[CRITIQUE] VERONICA de Paco Plaza

Pas si mal. À Madrid, après avoir participé à une séance de spiritisme avec ses amies, une jeune fille est assaillie par des créatures surnaturelles qui menacent de s’en prendre à sa famille. Le seul cas d’activité paranormale officiellement reconnu par la police espagnole.

Paco Plaza 1 – Jaume Balaguero 0. Honnêtement, on n’attendait plus grand-chose de Paco Plaza, auteur de deux films marquants (Les enfants d’Abraham et [REC]) et de sacrées bouses ([REC 3] avec sa mariée qui trimballe une tronçonneuse). Quand on découvre le synopsis de Veronica, on peut craindre la petite boutique des horreurs manufacturée pour un jeune public de multiplexes adepte de paranormales activités. Eh bien, oui et non en même temps. OK, Veronica ne mérite pas qu’on se relève la nuit, d’autant que sa structure en boucle (la fin ramène au début, tout en nous laissant promettre le pire alors que bof, on avait rapidement compris) réduit paradoxalement sa portée. Mais, agréable surprise, le résultat vaut mieux que toutes ces craintes liminaires. Si l’on s’en tient à la forme, elle est aussi clichetonneuse que efficace. S’il a recours à des effets visuels convenus et des ficelles horrifiques éculées, Plaza n’en soigne pas moins ses plans pour donner à croire que nous sommes bien en 1991 à Madrid, que nous partageons le point de vue d’une adolescente traumatisée (la Veronica cueillie par un monstre dans sa chambre) et réussit deux trois séquences de terreur pures comme cette nonne regardant Veronica par sa fenêtre (très brrrrr quand même), cette agression nocturne très Griffes de la nuit dans l’esprit ou encore cette séquence onirique à mi-parcours où la Veronica se fait becter par des enfants (ses frères et sœurs devenus cannibales). Quelques velléités de style qui s’expriment aux antipodes du politiquement correct actuel et qui vont à l’encontre de l’idée de formatage.
Derrière le registre archi-balisé du film d’exorcisme et le côté based on a true story, il n’est pas interdit de voir une réflexion plus profonde sur le cinéma de genre Ibérique en déclin. Il y a des références ouvertes de la part du cinéphile Plaza, comme la simple présence de Ana Torrent (L’esprit de la ruche, Tesis) qui a désormais l’âge d’être une mère inquiétante ou encore le visionnage ironique des Révoltés de l’an 2000 de Narciso Ibáñez Serrador!
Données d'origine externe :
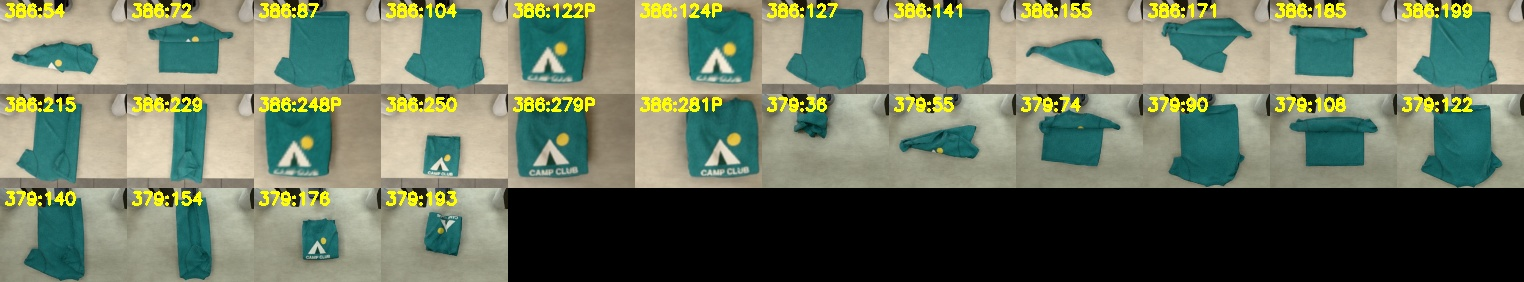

D’aucuns n’y verront que des clins d’œil voyants, on peut aussi y voir autre chose… Ne s’agit-il pas finalement de raconter, une fois de plus, comment un pays, en l’occurrence l’Espagne, vit encore et toujours avec ses propres démons, ses propres fantômes, ses propres lubies? Un filon qui ne s’épuise pas mais qui interroge. Et un point de vue qui rend soudain cette série B moins lisse que prévu.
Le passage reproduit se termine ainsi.